Damages Inquiry in Warner Music UK Limited v TuneIn Inc: Disclosure Disputes and Legal Principles Analyzed

Citation: [2023] EWHC 2875 (Ch)
Judgment on

Introduction

The case of Warner Music UK Limited & Anor v Tunein Inc [2023] EWHC 2875 (Ch) revolves around issues of copyright infringement and the subsequent inquiry into damages. Deputy Master Raeburn examined disputes over disclosure, particularly concerning the disclosure of comparable licences and their relevance to the determination of damages for copyright infringement in the context of internet radio service operations in the UK. This article analyses the legal principles applied in this case and how they were used to settle disclosure disputes within the parameters of the existing legal framework.

Key Facts

Warner Music UK Limited and Sony Music Entertainment UK Limited, representing various corporate group members, claimed copyright infringement against TuneIn Inc, an American company operating an internet radio service. TuneIn’s service aggregates radio stations worldwide, allowing UK users access to unlicensed music stations, resulting in infringing acts. The liability had been established in favor of the claimants with TuneIn’s appeals having been dismissed. The case in question pertains to the second Case Management Conference (CMC) focused on disputes regarding the inquiry into damages, particularly the disclosure of documents.

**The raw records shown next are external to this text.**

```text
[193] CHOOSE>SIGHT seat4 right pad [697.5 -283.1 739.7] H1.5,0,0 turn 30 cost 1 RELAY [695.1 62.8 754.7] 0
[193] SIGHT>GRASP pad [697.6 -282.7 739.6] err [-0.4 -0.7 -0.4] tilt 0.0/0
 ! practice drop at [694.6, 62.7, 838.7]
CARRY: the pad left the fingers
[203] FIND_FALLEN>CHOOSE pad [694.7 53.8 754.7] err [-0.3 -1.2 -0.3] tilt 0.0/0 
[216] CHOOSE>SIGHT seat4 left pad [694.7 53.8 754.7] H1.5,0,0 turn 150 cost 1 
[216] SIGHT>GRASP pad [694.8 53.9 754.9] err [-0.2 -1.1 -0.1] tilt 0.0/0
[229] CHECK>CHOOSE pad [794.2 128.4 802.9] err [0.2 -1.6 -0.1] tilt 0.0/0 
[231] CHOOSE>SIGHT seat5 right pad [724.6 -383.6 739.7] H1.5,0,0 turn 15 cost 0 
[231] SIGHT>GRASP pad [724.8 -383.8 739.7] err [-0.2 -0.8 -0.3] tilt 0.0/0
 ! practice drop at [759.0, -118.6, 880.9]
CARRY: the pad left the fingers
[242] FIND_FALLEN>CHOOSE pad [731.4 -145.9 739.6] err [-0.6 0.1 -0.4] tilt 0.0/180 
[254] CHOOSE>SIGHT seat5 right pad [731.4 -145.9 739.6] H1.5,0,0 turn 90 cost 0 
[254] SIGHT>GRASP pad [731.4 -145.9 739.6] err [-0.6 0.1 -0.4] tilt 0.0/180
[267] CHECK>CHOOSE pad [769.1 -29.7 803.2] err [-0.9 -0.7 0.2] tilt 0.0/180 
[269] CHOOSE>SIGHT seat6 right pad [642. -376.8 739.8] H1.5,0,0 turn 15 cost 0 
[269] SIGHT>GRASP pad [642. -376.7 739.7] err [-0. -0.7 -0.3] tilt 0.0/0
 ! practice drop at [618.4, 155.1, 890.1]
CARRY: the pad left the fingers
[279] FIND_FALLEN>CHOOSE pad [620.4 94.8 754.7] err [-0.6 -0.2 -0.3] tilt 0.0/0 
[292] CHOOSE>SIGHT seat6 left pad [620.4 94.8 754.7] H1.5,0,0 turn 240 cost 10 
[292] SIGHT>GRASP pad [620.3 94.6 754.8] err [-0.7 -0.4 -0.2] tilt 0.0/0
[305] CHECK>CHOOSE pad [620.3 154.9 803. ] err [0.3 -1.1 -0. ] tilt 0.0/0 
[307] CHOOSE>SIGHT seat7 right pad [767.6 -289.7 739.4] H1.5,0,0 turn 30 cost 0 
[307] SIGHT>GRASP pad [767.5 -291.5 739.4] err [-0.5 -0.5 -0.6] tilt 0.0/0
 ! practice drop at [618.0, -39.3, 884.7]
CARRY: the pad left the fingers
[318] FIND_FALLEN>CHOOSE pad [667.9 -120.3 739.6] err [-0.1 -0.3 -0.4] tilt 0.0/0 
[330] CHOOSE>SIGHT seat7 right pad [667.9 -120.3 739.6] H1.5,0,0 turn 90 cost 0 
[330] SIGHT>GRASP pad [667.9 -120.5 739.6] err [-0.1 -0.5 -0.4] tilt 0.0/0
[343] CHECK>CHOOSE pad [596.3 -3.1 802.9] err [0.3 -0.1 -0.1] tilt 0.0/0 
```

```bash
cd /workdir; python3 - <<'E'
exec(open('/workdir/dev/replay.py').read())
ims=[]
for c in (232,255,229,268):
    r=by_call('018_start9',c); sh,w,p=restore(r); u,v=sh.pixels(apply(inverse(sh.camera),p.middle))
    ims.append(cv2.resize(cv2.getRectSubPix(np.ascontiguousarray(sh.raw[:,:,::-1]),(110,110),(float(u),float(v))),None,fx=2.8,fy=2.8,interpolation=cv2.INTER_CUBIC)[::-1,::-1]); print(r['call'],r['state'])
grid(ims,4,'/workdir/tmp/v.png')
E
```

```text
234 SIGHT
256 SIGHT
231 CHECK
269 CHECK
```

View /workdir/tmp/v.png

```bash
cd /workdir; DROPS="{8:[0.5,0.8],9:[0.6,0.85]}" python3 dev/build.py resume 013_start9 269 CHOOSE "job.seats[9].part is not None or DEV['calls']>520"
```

Several legal principles and practice directions formed the basis for the court’s decision-making:

  1. Control Over Documents:

    • The concept of “control” of documents is pivotal in determining the disclosure obligations. The court opted not to predetermine the extent of the Claimants’ control over Phonographic Performance Limited (PPL) documents, stating it premature to decide before parties conducted their searches (referring to Ardila Investments NV v ENRC NV [2015]).
  2. Model C Requests:

    • Under Practice Direction 57AD, Model C requests for disclosure must be “limited in number, focused in scope and concise.” The requests should not be used in a tactical or oppressive way and should clearly outline the specific documents or narrow classes of documents sought for disclosure.
  3. Reasonable and Proportionate Disclosure:

    • Disclosure is bound by the principles of reasonability and proportionality, as emphasized in UTB LLC v Sheffield United Limited [2019] and McParland & Partners Limited v Whitehead [2020]. This includes considering factors like the importance of the case, the likelihood of documents’ probative value, the number of documents involved, and the necessity of expeditious, fair, and cost-effective case management.
  4. Comparable Licenses:

    • For assessing damages in copyright infringement, comparable licenses serve as an important metric. The case relied on precedents, such as Smith Kline & French Laboratories Ltd’s (Cimetidine) Patents [1990] and Anan Kasei Co Ltd v Neo Chemicals & Oxides (Europe) Ltd [2023], which stress the significance of comparable licenses in determining reasonable royalties. Yet, the comparables should be specific and relevant to the case.
  5. Judicial Estimation of Damages:

    • The estimation of damages is not limited to assessing a given set of terms but also involves judicial discretion to determine a fair conclusion potentially different from the parties’ proposals, as noted in Unwired Planet International Ltd v Huawei Technologies (UK) Ltd [2017].

Outcomes

Deputy Master Raeburn provided directives for both parties to follow regarding disclosure:

  • TuneIn’s disclosure under Issue 1 would be limited to data extracted from specific databases, including non-UK specific versions of identified databases.
  • The Claimants were directed to supply a historic list of licensed stations.
  • Both parties were ordered to cooperate to identify the PPL rates for webcasters and simulcasters for each calendar year from 1 November 2011 onwards.
  • The requests for disclosure under Issues 2A and 2B were deemed too wide, requiring further refinement by both parties to identify specific requests that are reasonable and proportionate for the purposes of the Inquiry.

Conclusion

The Warner Music UK Limited & Anor v Tunein Inc case is a definitive illustration of how the courts navigate the complexities of disclosure in the digital age, particularly concerning intellectual property infringement and the subsequent valuation of damages. The legal principles established and clarified within the UK’s judicial precedents provide a structured framework in which parties can assess comparable licenses’ relevance and target disclosure requests effectively. The outcome reaffirms the judiciary’s commitment to conducting cases in a manner that is both fair and economical, ensuring a balance between comprehensive disclosure and the avoidance of disproportionate burdens on the parties involved.